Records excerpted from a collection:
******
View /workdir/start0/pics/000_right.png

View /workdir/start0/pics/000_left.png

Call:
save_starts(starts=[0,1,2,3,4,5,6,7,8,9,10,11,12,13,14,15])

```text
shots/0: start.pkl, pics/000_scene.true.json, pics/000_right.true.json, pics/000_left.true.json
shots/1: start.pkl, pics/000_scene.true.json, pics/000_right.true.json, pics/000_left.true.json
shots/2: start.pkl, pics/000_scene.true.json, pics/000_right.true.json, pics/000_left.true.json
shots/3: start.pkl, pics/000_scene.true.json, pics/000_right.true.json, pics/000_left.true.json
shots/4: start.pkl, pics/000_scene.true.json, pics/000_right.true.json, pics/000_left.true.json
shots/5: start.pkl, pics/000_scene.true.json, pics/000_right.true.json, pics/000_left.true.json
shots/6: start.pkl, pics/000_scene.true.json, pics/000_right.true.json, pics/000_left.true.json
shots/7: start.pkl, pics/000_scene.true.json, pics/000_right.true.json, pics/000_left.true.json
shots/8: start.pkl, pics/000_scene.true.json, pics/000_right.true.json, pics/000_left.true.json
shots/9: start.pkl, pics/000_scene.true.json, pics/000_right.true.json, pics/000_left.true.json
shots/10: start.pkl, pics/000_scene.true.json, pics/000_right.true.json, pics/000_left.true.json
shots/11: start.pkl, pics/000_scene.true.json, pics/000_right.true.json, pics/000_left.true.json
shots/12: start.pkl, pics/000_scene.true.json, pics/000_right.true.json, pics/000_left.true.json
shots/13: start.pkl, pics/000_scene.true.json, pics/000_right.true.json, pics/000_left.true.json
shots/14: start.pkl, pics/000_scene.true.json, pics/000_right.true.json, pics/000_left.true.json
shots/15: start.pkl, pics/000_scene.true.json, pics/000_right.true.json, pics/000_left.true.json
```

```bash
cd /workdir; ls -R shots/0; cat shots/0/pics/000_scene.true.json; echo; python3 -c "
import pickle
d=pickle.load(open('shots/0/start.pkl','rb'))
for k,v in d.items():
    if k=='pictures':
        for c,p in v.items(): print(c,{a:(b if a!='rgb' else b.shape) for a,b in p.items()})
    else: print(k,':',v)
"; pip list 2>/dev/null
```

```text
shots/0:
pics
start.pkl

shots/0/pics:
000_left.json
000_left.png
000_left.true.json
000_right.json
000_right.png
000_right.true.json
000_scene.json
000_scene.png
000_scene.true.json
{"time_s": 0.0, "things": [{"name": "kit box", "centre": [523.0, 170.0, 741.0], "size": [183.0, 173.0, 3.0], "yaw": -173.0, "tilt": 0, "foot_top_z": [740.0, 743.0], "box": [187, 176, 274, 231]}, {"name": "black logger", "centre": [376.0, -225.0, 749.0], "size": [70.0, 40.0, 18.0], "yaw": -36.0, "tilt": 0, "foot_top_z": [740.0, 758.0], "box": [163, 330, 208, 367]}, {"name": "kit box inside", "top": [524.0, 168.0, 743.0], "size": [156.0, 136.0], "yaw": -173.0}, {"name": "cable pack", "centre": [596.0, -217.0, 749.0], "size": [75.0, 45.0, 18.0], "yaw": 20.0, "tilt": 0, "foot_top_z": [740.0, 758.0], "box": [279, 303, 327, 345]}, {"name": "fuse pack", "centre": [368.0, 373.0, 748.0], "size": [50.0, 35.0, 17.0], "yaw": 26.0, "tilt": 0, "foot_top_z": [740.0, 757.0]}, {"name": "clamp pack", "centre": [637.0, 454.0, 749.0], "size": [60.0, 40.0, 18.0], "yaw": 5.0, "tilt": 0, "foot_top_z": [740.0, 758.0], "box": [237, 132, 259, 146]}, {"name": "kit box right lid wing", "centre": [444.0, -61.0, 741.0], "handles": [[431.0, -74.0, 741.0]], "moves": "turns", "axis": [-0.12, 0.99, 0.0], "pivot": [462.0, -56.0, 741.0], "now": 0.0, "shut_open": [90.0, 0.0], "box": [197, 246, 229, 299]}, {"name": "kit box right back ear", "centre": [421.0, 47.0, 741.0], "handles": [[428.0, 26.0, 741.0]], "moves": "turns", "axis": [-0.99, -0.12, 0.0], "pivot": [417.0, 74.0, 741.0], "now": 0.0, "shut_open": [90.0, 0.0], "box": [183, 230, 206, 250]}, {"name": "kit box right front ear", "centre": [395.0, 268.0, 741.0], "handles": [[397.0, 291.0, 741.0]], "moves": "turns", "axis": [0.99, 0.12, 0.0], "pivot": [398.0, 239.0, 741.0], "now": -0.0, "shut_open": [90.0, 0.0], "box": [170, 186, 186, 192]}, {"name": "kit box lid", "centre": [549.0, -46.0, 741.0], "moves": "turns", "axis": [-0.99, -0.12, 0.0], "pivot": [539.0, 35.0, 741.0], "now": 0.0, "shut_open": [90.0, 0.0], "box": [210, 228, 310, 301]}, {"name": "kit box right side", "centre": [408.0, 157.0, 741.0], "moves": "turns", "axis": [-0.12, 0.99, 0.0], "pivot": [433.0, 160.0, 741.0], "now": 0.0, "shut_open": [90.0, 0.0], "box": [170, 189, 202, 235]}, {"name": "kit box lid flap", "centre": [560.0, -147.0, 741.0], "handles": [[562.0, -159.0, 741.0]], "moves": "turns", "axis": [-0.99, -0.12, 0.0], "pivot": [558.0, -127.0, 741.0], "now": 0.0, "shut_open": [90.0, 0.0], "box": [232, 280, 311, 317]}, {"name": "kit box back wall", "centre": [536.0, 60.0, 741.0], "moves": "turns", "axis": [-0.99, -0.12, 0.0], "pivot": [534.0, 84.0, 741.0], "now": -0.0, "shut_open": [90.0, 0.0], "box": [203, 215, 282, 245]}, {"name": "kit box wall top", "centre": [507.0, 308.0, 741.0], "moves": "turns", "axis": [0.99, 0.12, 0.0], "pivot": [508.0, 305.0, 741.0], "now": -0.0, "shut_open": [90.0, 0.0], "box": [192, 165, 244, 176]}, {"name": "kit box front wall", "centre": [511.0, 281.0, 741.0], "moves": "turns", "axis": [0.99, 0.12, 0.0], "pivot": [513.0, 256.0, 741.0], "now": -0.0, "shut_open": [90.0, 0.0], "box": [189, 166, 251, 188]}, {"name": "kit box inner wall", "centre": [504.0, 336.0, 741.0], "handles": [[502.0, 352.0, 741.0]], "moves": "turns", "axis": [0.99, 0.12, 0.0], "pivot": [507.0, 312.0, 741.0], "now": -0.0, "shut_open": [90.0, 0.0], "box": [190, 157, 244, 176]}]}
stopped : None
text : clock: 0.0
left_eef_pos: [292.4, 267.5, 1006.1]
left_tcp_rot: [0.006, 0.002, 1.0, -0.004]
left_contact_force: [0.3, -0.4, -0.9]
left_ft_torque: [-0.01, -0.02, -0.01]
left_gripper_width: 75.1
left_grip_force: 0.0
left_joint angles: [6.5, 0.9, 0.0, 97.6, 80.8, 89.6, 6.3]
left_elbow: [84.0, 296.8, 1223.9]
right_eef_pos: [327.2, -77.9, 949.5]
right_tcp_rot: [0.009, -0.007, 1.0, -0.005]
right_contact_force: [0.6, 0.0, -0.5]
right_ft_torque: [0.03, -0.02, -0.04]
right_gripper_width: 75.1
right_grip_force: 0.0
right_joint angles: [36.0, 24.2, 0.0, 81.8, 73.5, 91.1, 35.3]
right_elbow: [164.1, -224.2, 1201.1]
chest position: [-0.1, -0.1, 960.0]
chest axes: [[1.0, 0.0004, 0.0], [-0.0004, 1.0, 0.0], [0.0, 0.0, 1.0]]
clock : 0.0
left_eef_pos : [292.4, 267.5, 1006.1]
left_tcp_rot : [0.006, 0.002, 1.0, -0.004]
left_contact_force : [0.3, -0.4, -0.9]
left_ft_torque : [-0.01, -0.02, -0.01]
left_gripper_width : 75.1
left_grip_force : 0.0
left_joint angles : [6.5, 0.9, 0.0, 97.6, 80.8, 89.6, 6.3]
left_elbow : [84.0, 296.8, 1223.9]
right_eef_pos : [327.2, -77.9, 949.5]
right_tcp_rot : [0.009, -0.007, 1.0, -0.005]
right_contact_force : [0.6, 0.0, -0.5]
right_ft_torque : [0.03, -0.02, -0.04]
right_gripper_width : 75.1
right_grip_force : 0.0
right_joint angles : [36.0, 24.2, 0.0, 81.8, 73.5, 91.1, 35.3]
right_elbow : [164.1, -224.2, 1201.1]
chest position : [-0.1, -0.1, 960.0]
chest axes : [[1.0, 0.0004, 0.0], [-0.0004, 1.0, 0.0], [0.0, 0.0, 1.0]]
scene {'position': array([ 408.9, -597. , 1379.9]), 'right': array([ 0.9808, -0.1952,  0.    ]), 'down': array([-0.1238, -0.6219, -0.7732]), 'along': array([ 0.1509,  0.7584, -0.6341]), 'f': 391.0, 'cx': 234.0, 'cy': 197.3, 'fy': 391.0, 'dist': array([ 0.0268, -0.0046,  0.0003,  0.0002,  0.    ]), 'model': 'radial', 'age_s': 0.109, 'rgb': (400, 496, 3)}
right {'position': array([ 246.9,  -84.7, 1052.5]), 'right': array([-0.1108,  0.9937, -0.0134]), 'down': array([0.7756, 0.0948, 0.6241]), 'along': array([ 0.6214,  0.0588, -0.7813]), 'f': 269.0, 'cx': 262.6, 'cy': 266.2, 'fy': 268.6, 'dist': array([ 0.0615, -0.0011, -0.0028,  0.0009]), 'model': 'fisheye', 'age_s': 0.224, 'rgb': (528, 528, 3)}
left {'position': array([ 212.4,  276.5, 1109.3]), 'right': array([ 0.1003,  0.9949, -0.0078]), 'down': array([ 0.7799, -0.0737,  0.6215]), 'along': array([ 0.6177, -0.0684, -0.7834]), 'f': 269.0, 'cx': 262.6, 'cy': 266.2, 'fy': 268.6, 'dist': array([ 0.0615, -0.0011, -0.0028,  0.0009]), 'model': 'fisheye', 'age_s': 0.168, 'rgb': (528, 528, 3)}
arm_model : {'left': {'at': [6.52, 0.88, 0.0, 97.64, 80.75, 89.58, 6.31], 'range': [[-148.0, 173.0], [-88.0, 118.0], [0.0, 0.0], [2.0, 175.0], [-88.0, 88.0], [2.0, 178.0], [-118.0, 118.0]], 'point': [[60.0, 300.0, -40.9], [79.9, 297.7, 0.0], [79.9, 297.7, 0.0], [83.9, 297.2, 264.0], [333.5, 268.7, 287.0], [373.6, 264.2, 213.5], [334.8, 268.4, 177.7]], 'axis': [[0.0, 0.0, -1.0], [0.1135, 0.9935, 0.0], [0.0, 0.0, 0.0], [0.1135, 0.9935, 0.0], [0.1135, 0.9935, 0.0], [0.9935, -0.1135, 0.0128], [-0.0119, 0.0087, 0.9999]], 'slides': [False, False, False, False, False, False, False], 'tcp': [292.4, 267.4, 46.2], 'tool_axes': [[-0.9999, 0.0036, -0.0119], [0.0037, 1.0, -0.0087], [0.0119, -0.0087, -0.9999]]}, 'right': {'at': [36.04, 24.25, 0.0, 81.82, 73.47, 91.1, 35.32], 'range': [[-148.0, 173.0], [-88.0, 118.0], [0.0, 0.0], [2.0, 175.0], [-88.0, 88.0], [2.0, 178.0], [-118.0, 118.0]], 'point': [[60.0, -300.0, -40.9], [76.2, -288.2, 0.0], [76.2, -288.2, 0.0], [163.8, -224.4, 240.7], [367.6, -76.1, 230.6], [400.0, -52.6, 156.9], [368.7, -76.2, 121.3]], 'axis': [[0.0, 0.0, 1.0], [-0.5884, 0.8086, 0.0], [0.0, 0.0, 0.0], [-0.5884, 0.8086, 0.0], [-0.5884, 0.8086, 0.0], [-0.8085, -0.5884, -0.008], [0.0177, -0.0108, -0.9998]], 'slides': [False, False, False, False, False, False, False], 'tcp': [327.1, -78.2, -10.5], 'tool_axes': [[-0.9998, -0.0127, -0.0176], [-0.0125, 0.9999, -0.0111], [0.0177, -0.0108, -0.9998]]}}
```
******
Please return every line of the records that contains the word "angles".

left_joint angles: [6.5, 0.9, 0.0, 97.6, 80.8, 89.6, 6.3]
right_joint angles: [36.0, 24.2, 0.0, 81.8, 73.5, 91.1, 35.3]
left_joint angles : [6.5, 0.9, 0.0, 97.6, 80.8, 89.6, 6.3]
right_joint angles : [36.0, 24.2, 0.0, 81.8, 73.5, 91.1, 35.3]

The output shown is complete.